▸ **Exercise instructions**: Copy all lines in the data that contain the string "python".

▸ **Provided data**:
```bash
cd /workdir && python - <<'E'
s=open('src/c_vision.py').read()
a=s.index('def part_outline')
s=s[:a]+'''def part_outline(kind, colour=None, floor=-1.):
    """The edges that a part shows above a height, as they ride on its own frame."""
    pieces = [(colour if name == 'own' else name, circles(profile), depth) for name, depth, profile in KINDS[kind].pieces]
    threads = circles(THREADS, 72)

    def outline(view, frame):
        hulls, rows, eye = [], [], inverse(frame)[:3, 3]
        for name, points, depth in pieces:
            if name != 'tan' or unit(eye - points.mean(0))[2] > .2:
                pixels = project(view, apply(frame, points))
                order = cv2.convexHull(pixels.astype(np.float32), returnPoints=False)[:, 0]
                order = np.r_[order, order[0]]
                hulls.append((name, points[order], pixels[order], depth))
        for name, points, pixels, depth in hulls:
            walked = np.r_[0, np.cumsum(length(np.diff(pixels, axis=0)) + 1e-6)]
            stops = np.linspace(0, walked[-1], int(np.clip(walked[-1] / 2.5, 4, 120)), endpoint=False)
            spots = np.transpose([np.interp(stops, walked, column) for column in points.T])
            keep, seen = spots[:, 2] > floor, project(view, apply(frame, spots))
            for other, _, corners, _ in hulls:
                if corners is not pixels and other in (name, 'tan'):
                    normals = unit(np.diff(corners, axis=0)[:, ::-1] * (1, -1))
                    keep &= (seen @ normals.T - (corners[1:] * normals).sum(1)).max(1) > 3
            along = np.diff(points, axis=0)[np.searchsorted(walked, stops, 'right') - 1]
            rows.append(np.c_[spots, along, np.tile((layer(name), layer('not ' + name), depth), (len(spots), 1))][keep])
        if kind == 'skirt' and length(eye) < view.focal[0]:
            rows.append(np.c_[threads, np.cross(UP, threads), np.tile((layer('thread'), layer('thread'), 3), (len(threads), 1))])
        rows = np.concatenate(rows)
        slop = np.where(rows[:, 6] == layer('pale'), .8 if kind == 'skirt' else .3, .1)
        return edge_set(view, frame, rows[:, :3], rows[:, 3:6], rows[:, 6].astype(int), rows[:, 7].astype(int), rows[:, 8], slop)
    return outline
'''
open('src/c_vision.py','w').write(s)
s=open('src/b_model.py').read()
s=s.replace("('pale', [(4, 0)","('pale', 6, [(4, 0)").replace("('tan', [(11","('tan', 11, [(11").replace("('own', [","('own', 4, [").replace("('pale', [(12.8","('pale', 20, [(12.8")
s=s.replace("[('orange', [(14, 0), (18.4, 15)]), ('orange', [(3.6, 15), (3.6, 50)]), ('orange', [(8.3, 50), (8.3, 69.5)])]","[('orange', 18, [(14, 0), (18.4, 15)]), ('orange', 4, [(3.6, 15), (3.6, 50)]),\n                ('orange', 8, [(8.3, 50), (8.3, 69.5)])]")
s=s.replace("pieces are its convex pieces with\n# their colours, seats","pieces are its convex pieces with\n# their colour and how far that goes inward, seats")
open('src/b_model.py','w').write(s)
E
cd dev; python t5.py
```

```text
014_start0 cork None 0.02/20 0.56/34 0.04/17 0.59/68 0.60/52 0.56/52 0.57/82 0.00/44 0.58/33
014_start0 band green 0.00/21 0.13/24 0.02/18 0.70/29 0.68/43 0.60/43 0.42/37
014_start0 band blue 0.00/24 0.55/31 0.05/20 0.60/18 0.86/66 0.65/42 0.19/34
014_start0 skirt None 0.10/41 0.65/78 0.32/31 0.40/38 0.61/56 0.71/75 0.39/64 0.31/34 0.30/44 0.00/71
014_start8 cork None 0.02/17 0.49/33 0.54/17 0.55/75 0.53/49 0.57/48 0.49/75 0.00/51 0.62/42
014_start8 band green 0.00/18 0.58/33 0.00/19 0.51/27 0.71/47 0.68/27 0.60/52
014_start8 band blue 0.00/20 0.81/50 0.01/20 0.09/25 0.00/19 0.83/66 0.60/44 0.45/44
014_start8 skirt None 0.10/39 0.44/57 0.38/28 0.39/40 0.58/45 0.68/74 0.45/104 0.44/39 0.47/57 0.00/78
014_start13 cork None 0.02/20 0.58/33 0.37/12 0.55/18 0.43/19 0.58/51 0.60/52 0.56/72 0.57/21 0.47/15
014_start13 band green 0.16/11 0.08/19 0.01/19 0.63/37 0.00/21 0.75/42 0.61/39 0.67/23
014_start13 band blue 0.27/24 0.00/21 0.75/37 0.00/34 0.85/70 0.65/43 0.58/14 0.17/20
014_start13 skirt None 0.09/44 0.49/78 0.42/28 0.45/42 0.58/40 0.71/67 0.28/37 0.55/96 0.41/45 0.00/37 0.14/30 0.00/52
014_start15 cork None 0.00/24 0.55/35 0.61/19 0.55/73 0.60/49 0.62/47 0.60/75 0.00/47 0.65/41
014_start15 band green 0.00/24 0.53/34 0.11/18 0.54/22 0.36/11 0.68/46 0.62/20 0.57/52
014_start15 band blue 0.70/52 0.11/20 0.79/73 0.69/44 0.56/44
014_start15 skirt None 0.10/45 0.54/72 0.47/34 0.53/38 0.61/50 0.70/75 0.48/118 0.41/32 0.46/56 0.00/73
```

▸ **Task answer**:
cd /workdir && python - <<'E'
cd dev; python t5.py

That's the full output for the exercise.